Some medium-sized instances had come to similar conclusions; whispers of moving to PieFed and PyFedi were becoming louder. Intrigued, I began looking into the PieFed project. I started doing some research, dodging thinly-veiled threats from my VPN provider that I was responsible for slowing down their shared server and I Better Fix It Soon Or Else. After waiting more than two minutes for lemmy.fan to crank out a single page of content as the server load averages climbed into the high twenties, I made the heartbreaking decision that lemmy.fan, the real.lemmy.fan, needed to be put out to pasture, and right soon. A deadline was set, I put some more popular communities (double-digit user counts, baby!) to read-only or migrated them to the new PieFed.lemmy.fan instance, and started the countdown clock. Archive.org has a cache of it if you are interested.

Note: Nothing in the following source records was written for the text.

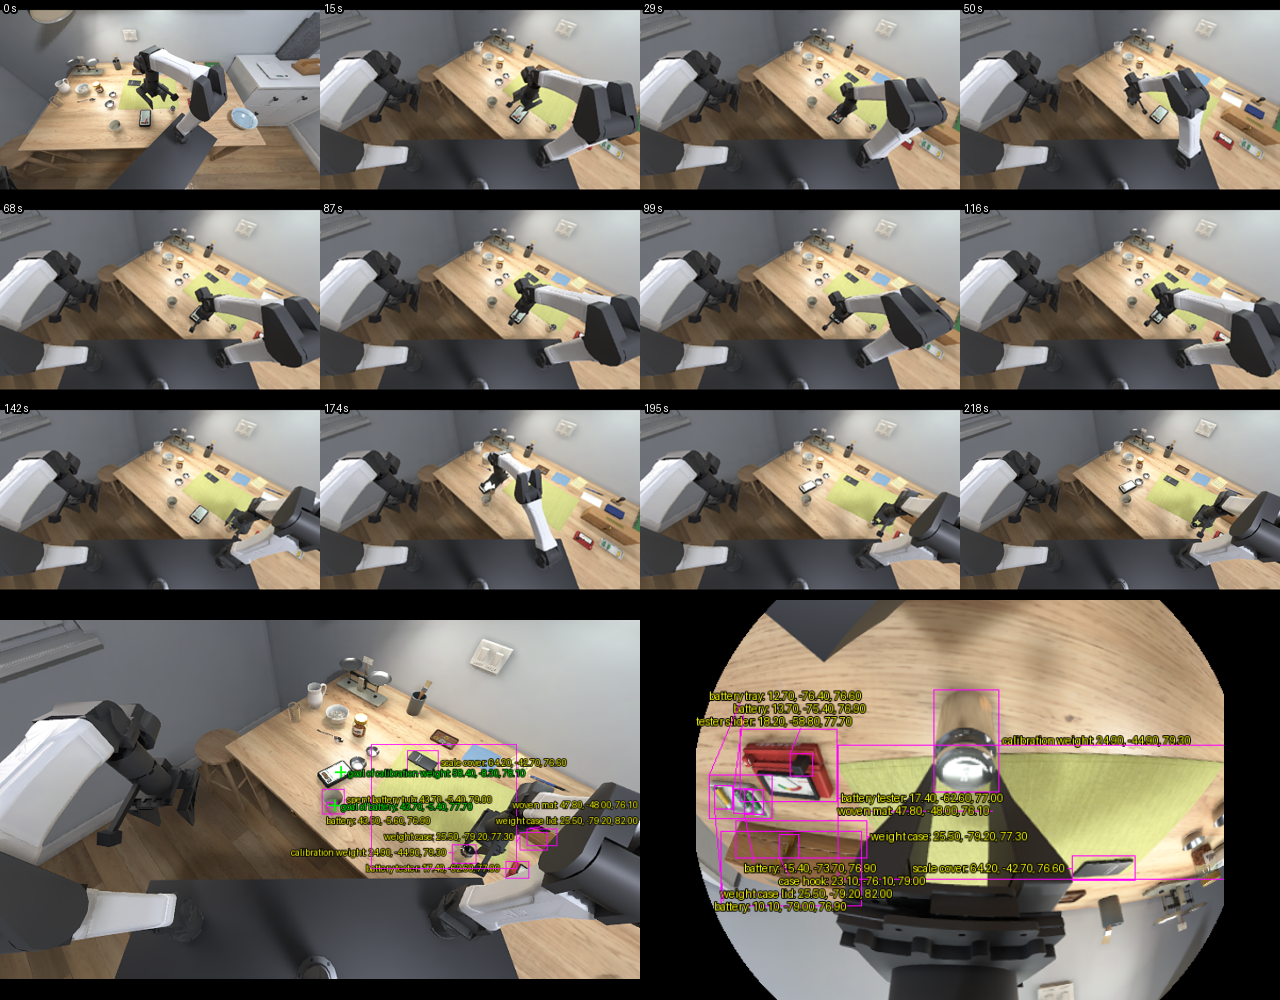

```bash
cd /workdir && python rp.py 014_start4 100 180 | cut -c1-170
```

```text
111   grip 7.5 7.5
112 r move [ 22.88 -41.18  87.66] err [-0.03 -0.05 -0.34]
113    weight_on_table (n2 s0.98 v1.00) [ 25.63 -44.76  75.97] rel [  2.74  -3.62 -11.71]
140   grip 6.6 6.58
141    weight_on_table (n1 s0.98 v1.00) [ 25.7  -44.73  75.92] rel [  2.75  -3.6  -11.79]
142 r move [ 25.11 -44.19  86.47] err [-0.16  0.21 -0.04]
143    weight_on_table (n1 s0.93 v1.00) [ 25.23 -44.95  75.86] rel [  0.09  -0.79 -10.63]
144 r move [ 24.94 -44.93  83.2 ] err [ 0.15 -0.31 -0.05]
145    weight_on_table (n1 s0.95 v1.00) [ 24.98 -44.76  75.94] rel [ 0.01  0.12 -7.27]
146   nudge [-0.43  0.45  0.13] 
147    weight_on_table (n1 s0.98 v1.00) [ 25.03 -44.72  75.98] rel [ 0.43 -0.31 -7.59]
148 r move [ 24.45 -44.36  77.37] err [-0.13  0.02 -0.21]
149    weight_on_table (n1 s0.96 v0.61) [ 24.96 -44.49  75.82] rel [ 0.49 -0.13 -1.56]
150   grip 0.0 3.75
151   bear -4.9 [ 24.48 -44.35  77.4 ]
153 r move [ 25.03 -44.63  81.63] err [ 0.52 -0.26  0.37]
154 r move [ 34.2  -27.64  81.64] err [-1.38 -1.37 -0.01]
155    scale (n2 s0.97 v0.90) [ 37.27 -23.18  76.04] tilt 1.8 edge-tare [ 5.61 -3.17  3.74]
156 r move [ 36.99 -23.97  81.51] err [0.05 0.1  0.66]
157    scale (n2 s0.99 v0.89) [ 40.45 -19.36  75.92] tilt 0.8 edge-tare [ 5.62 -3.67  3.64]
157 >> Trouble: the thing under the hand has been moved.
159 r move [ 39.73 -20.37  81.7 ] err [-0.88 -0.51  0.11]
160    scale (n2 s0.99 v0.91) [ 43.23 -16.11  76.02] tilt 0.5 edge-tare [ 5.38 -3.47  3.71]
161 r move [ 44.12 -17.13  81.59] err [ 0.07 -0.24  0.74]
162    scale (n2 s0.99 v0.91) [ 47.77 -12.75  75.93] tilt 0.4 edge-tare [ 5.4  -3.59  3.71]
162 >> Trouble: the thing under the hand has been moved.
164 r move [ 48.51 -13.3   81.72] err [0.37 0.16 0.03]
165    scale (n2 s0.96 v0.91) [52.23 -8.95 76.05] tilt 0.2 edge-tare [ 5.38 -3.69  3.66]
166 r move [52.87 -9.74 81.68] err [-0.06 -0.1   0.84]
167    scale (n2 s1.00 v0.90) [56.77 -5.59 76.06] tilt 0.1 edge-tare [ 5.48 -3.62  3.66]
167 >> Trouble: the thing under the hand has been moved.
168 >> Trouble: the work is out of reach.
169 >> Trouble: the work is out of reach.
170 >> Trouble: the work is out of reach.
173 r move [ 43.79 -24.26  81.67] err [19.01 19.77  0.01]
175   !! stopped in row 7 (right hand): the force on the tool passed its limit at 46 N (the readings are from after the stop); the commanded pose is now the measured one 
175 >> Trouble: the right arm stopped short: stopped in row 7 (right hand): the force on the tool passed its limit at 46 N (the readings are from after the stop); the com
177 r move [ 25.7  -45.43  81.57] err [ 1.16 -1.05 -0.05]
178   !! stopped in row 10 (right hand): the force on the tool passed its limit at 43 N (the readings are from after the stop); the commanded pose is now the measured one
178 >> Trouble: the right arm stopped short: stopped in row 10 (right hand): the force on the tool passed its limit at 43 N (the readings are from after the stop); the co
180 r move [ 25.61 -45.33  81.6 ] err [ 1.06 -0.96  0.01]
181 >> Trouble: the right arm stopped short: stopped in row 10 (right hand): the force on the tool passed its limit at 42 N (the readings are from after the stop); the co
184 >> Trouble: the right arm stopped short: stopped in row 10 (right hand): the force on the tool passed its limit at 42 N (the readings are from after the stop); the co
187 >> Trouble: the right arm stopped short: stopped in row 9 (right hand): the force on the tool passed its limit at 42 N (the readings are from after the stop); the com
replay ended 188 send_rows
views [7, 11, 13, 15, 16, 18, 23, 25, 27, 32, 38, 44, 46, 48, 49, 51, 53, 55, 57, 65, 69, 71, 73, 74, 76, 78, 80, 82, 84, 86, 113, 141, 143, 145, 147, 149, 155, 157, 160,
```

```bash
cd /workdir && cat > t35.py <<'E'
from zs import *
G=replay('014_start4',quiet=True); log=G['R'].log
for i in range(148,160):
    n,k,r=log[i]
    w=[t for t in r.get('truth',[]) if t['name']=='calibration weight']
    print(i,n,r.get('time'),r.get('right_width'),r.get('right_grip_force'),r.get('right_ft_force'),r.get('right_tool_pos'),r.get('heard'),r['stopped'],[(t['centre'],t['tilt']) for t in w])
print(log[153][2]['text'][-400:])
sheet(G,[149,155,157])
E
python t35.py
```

Then, lemmy.fan had its stroke.
To be continued…
1 The original URL for the new PieFed instance I wanted to bring up was piefed.lemmy.fan. In the time between the plan to migrate and spin up PieFed Fan I purchased the piefed.fan domain. Because I have not yet worked much on PieFed after resuscitating lemmy.fan, I have not changed the federation URL in PieFed so the instance is not running yet. My goal is to have PieFed.fan up and running by the time part 2 of this post is published.